チョコくんのお金を使うまでもなく、たった銅貨一枚でおれの数日間分の食事は購入できた。
「懐かしいなぁ」
家まで持ち帰っていたら、空腹で倒れると思った俺は、人通りの少ない裏路地で、木の実を口に含んだ。固いから、よく噛んでから食べるのがコツ……なのに。
「ひっ……うえ……げほっ」
吐いてしまった。胃の中には何も入ってないから、酸っぱい液体をぼたぼた口から流すだけで何もできない。なんで、どうしてだろう。前は、味はしなくても、食べれたのに。

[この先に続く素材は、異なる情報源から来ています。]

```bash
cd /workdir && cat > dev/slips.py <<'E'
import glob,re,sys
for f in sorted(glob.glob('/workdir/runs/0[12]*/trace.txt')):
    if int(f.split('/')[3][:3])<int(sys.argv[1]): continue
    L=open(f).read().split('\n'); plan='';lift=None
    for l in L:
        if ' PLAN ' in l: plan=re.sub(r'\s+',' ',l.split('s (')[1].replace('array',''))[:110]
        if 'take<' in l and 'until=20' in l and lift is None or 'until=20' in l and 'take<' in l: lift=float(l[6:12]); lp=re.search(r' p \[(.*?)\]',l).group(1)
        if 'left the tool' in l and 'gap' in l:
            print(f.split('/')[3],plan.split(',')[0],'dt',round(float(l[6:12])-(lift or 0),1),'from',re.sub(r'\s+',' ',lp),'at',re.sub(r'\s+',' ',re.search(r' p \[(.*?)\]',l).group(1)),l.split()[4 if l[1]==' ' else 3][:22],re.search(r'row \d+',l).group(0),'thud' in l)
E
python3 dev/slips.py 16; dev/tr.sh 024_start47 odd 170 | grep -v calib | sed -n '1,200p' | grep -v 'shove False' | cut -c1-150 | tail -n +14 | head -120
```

「どうしよう……チョコくんとちゅーもえっちもできないな……はは」
お腹は空いてるし、不安だし、寂しいし。涙がでてくる。ちゅーとえっちどころか、こんな姿、チョコくんが見てしまったら……。優しいチョコくんはきっと自分を責めるだろう。なんも悪くないのに。
「……おい、大丈夫か?」
突然、そんな声が頭上から降ってきた。涙をこぼしながら、嘔吐いている俺の背中に、その声の持ち主は手を当てて優しくさすってくれた。
「ご、ごめんなさ……」
「気にしなくていい。全部吐ききれ」
どこか安心するその声に従って、無理矢理のみこんだ木の実を吐き出した。
「……なんでこんなもの食ってるんだ。おい、水を飲め」
ひょうたん型の水筒を渡されて、ごくごく飲むと、すこし落ち着いた。
「ありがとう、ございます」
「いや、医者だからな。当たり前のことをしただけだ」
すごく優しいひとってチョコくん以外にもいるのだなぁ。そんな人にはしっかり目を合わせてお礼を言わなきゃって思って、ずっと伏せていた顔をあげる。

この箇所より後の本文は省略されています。